“There’s no such thing as a good war, only necessary wars and just wars,” says former Marine Corps torpedo bomber pilot Sam Hynes in the opening minutes of The War, the magisterial Ken Burns documentary that premiered on most PBS stations last night and continues in seven parts and some 14½ hours in all through early next month.
In fact, the first episode is called “A Necessary War” and would seem to be a backhanded reference to Iraq. But Hynes was speaking of Japanese atrocities in the Pacific and Burns says the interview was shot before the 2003 invasion and toppling of the Saddam Hussein regime.
Therein lies a central lesson of Burns’ latest mega-documentary, which while not his best is probably the most nuanced treatment of a war that has been written, talked and filmed about endlessly in this era of countless History Channel programs, Steven Spielberg’s Saving Private Ryan and Tom Brokaw’s The Greatest Generation, a time when World War II veterans are dying at the rate of more than 1,000 a day.
As Burns puts it in debunking the notion that The War was produced because of Iraq, let alone Vietnam:
“When people complain in later episodes about not getting the right equipment — which is endemic to all wars — or generals making the wrong decisions, or politicians thinking about the upcoming elections, these are universal realities of war that just happen to be there accidentally. But we’re not unmindful that they will engage people with questions about the current situation. That’s the only reason why you do history. You’re not going to change what happened on June 6, 1944, but you’re going to ask questions that are going to help us on Sept. 11, 2007.”
The War contains substantial never-before-seen footage, some of it supressed by the U.S. government at the time, and I sometimes had to remind myself that this was not Hollywood special-effects wizardry, but the real thing.

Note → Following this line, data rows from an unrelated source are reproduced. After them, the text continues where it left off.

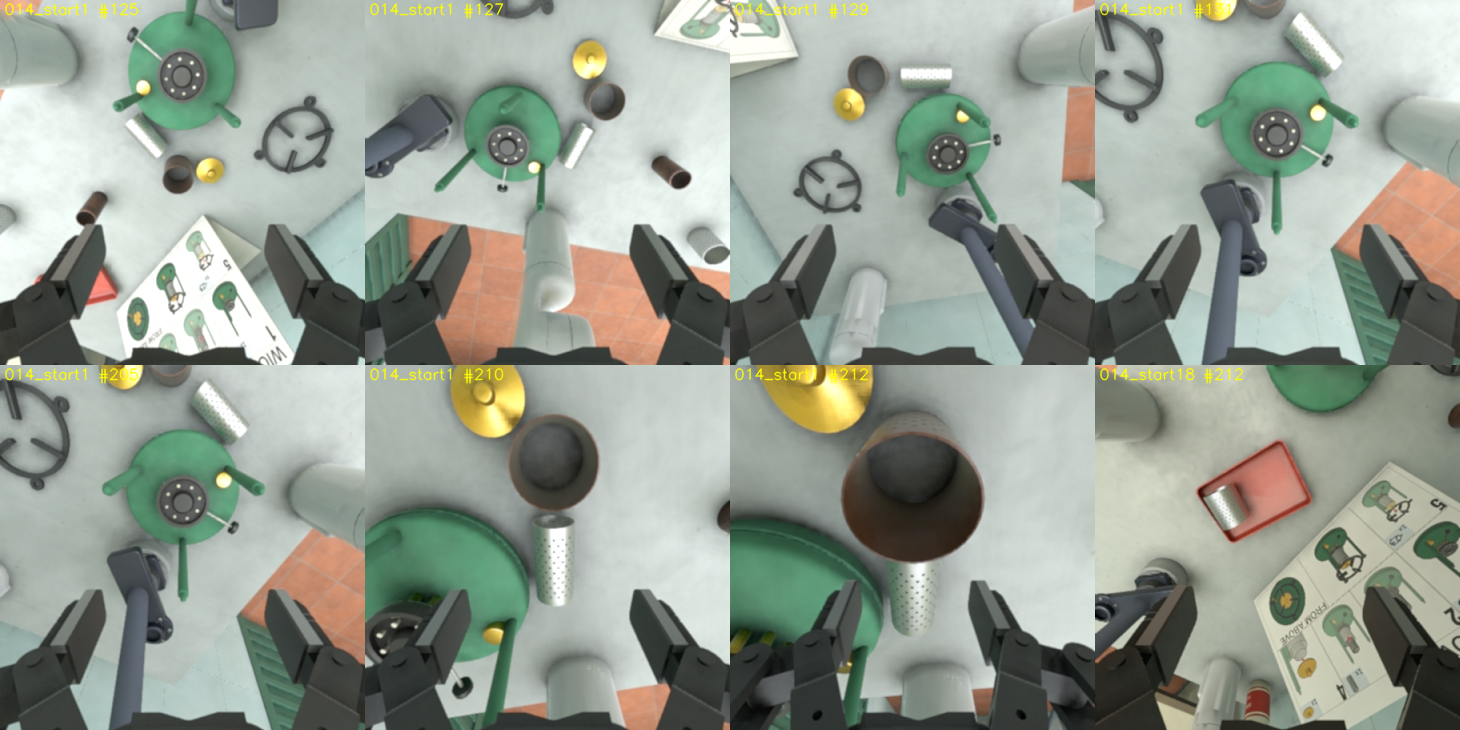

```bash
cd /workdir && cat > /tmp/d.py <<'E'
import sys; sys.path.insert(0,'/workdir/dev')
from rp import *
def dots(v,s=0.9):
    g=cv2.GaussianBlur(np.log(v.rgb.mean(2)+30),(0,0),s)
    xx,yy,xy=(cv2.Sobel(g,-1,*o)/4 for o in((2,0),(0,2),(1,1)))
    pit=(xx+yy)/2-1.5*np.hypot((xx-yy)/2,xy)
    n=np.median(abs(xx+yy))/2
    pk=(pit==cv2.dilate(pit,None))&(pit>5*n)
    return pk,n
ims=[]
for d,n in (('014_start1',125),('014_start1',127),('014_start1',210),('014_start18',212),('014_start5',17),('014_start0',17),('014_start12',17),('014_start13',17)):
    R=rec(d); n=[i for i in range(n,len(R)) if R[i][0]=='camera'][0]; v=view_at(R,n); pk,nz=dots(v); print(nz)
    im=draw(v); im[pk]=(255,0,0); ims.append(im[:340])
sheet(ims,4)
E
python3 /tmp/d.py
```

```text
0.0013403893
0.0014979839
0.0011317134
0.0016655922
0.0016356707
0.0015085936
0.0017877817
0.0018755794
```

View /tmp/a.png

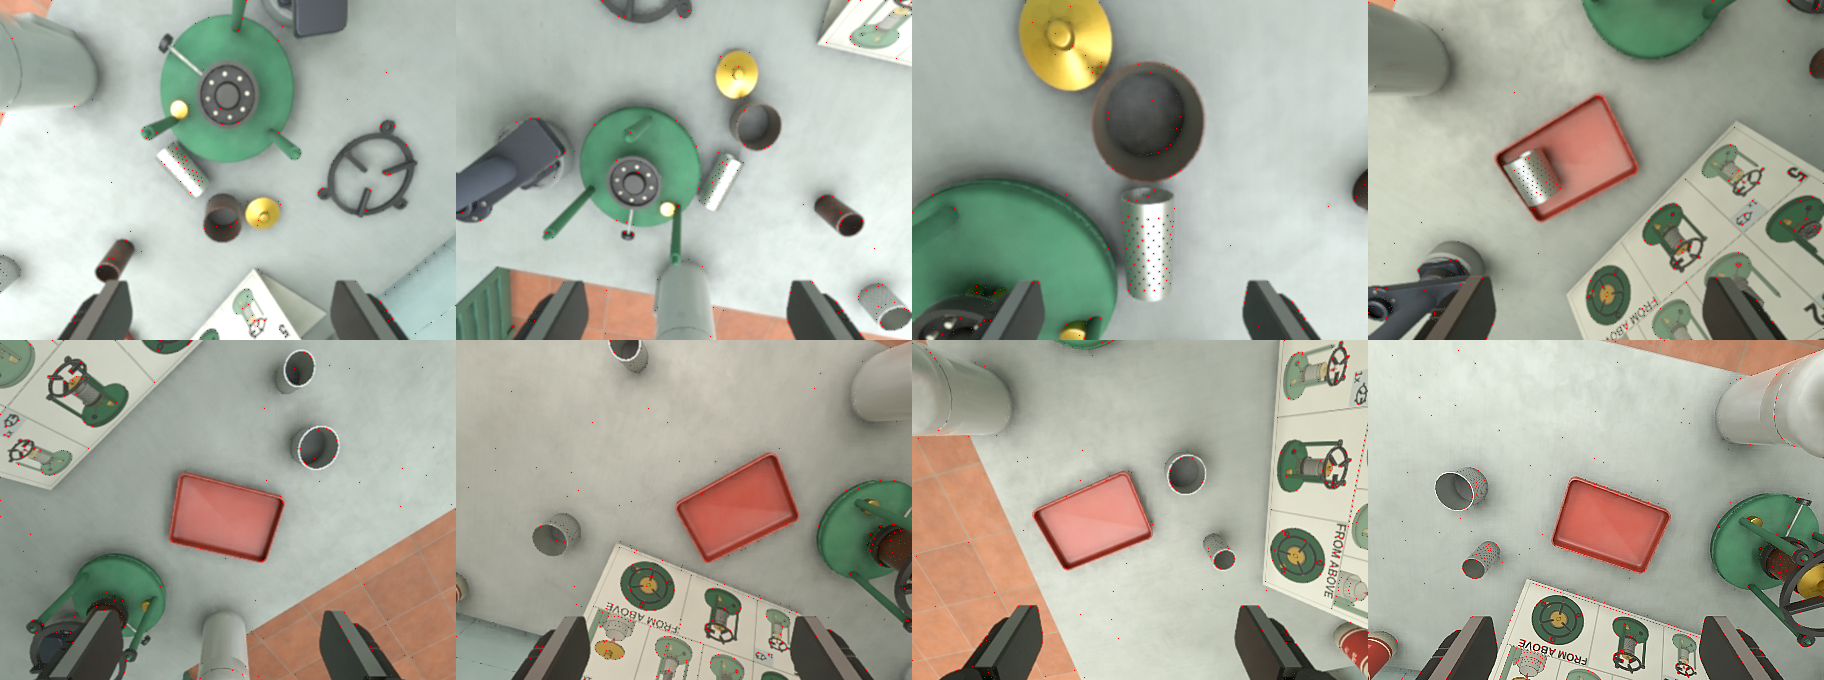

Yet although some of the clips are shockingly graphic and the blood flows in torrents, there is a familiarity to The War because the seminal events are so familiar, as is Burns’ narrator voice-over, talking-heads technique pioneered in The Civil War, his groundbreaking 1990 documentary and masterpiece.
Burns uses four American towns – Mobile, Alabama; Waterbury, Connecticut; Luverne, Minnesota; and Sacramento, California – to frame The War, moving back and forth between homefront and front-line experiences, and it is the moving testimony of the men who made it back home that will stay with you.
Quentine Aanenson, a pilot from Laverne, wrote to his sweetheart:
“I live in a world of death.”
Hynes on being a bored young man in a small town one day and in combat the next:
“And then suddenly you could be a pilot or a submariner or an artilleryman or any damn thing, but it was something exciting and it was something adult. It has nothing to do with patriotism. It has nothing to do, really, with who the enemy is. It’s the opportunity to be somebody more exciting than the kid you are.”
Ray Leopold of Waterbury of the day his unit liberated a Nazi concentration camp:
“I think the horror is still with me. I think there’s no apology that can ever atone for what I saw.”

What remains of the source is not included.